Jeanne Cummings joined the Wall Street Journal Washington
Bureau in 1997 as a political reporter. In 2000, she
won the Aldo Beckman Memorial Award, the highest honor
for daily White House correspondents, for her coverage
of the Clinton Administration. (Read
Jeanne Cummings's bio)
Q: When the president names his choice to serve
on the Supreme Court, what types of interest groups
will be ready to lobby the Senate for or against confirmation?
A wide array of groups will get involved. On the Republican
side of the aisle, social conservatives who care about
abortion and separation of church and state issues are
activating their own members and organizing more than
20,000 churches to lobby senators. On the Democratic
side, civil rights groups, environmentalists, labor
unions and women's rights groups are all working together
to thwart appointment of a justice they believe will
be hostile to their interests. Some new players: Business
groups are also mobilizing to support a judge sympathetic
to their goals of reducing big jury awards and streamlining
or loosening regulation of their industries.
Q: What approaches are the interest groups and parties
likely to use and how have tactics changed since the
last Supreme Court confirmation process in 1994?
The groups are gearing up to use any and all weapons.
Radio and television advertising, circulating petitions,
writing letters to senators, rallying outside the Senate
are all traditional tactics that will be used in this
fight, too.
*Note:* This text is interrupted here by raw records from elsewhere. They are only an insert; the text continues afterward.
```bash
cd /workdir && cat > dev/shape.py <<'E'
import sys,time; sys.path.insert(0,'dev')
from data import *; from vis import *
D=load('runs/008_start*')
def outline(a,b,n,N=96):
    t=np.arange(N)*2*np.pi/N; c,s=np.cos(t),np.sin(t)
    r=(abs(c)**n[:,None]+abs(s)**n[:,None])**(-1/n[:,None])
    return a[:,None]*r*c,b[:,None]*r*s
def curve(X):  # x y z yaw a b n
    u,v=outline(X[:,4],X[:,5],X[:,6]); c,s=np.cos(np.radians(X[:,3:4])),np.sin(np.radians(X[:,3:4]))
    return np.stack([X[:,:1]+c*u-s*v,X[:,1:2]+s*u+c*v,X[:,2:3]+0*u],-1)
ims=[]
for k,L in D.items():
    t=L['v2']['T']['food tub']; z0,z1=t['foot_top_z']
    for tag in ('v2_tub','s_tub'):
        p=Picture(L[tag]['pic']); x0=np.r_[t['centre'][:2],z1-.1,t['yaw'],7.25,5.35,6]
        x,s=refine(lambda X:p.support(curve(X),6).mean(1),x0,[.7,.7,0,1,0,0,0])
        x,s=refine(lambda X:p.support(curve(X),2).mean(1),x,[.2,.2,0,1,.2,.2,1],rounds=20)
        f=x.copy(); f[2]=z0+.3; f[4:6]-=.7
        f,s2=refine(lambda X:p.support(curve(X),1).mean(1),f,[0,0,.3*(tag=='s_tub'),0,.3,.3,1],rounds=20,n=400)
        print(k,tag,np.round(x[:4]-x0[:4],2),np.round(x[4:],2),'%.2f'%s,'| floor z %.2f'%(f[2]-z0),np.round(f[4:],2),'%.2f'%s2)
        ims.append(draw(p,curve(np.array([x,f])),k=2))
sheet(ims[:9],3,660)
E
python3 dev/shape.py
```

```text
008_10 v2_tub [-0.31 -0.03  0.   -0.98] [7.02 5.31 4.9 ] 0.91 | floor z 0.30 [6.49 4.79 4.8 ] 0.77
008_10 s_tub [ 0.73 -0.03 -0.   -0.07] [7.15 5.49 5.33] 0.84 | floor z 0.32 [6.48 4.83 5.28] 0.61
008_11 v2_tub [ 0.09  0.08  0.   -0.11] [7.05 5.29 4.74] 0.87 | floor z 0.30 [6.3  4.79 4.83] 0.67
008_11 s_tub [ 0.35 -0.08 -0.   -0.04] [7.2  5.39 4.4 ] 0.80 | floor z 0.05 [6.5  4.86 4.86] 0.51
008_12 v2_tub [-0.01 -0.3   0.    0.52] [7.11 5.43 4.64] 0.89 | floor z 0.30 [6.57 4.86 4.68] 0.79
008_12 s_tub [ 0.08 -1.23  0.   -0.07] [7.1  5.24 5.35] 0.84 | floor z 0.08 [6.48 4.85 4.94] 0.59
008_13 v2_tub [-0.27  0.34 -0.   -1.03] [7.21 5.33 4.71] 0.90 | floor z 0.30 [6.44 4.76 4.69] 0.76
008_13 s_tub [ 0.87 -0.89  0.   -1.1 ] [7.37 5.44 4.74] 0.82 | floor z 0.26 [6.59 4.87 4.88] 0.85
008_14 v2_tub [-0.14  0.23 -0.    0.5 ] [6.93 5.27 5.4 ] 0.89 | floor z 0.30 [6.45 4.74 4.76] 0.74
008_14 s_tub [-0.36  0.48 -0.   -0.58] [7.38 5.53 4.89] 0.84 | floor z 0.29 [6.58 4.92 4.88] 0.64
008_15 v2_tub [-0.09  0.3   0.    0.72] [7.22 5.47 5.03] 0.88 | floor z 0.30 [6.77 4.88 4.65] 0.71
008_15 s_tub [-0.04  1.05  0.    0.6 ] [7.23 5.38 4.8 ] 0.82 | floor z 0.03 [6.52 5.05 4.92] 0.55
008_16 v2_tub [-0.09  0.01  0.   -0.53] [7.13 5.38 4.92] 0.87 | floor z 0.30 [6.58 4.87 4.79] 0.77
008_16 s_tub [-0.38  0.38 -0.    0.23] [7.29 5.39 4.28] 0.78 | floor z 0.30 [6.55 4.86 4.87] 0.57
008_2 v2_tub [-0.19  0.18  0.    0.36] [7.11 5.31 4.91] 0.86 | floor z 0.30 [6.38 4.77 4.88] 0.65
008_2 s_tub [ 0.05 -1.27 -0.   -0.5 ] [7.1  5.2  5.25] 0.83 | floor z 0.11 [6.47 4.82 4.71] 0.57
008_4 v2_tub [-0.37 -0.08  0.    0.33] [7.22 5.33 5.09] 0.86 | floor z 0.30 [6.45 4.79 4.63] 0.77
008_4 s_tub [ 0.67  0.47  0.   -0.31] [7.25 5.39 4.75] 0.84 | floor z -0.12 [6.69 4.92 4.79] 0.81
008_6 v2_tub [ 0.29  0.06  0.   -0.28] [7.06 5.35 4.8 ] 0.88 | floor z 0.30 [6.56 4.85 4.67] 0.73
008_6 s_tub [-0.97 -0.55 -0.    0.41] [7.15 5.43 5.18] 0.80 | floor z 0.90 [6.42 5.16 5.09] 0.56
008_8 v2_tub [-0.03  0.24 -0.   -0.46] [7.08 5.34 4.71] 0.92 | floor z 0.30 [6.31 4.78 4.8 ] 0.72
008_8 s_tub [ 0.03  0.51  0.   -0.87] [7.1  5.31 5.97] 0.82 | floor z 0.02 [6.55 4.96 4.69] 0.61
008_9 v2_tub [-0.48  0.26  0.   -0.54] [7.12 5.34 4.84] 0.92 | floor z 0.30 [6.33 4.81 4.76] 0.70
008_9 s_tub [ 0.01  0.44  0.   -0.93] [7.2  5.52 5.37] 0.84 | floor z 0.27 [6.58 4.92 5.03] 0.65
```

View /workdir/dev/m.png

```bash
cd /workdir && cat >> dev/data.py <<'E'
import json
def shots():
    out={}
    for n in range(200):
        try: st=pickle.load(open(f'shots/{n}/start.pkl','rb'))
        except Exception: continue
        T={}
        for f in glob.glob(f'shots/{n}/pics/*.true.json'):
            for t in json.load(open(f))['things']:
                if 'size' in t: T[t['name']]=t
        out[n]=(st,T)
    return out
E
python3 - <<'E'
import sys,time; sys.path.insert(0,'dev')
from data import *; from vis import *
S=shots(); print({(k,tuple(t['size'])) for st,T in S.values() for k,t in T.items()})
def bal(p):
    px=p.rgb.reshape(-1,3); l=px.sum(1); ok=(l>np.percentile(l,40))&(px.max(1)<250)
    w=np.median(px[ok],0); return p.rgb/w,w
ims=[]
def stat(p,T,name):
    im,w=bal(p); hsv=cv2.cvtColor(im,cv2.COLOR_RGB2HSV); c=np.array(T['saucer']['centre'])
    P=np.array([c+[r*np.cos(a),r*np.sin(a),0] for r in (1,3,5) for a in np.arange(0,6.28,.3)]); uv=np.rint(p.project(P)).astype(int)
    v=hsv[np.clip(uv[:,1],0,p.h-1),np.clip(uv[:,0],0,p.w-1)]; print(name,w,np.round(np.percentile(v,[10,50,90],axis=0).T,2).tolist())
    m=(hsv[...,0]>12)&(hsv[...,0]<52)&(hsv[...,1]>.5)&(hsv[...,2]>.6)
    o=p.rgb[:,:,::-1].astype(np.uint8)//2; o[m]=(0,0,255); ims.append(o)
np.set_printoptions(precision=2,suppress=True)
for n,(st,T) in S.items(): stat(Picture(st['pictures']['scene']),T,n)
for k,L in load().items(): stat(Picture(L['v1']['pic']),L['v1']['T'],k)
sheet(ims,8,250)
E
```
New since 1994 are Internet mobilization,
web-based advertising and the 24-hour cable news shows
that are upping demand for surrogate speakers on behalf
or against a nominee.
Q: As the Senate waits for the president to announce
the nominee, what are members of the judiciary committee
doing behind the scenes? Are there ground rules being
hammered out for how the confirmation hearings will
be run? How might Senators apply the recent filibuster-prevention
deal?
Senate Judiciary Committee Chairman Arlen Specter has
already roughed out a schedule with Sen. Patrick Leahy,
the ranking Democrat on the committee. Essentially,
Mr. Specter sees about four weeks for conducting research
on the nominee's personal background and legal opinions.
He will set aside a few days for hearings. The committee
is likely to act within ten days of those hearings.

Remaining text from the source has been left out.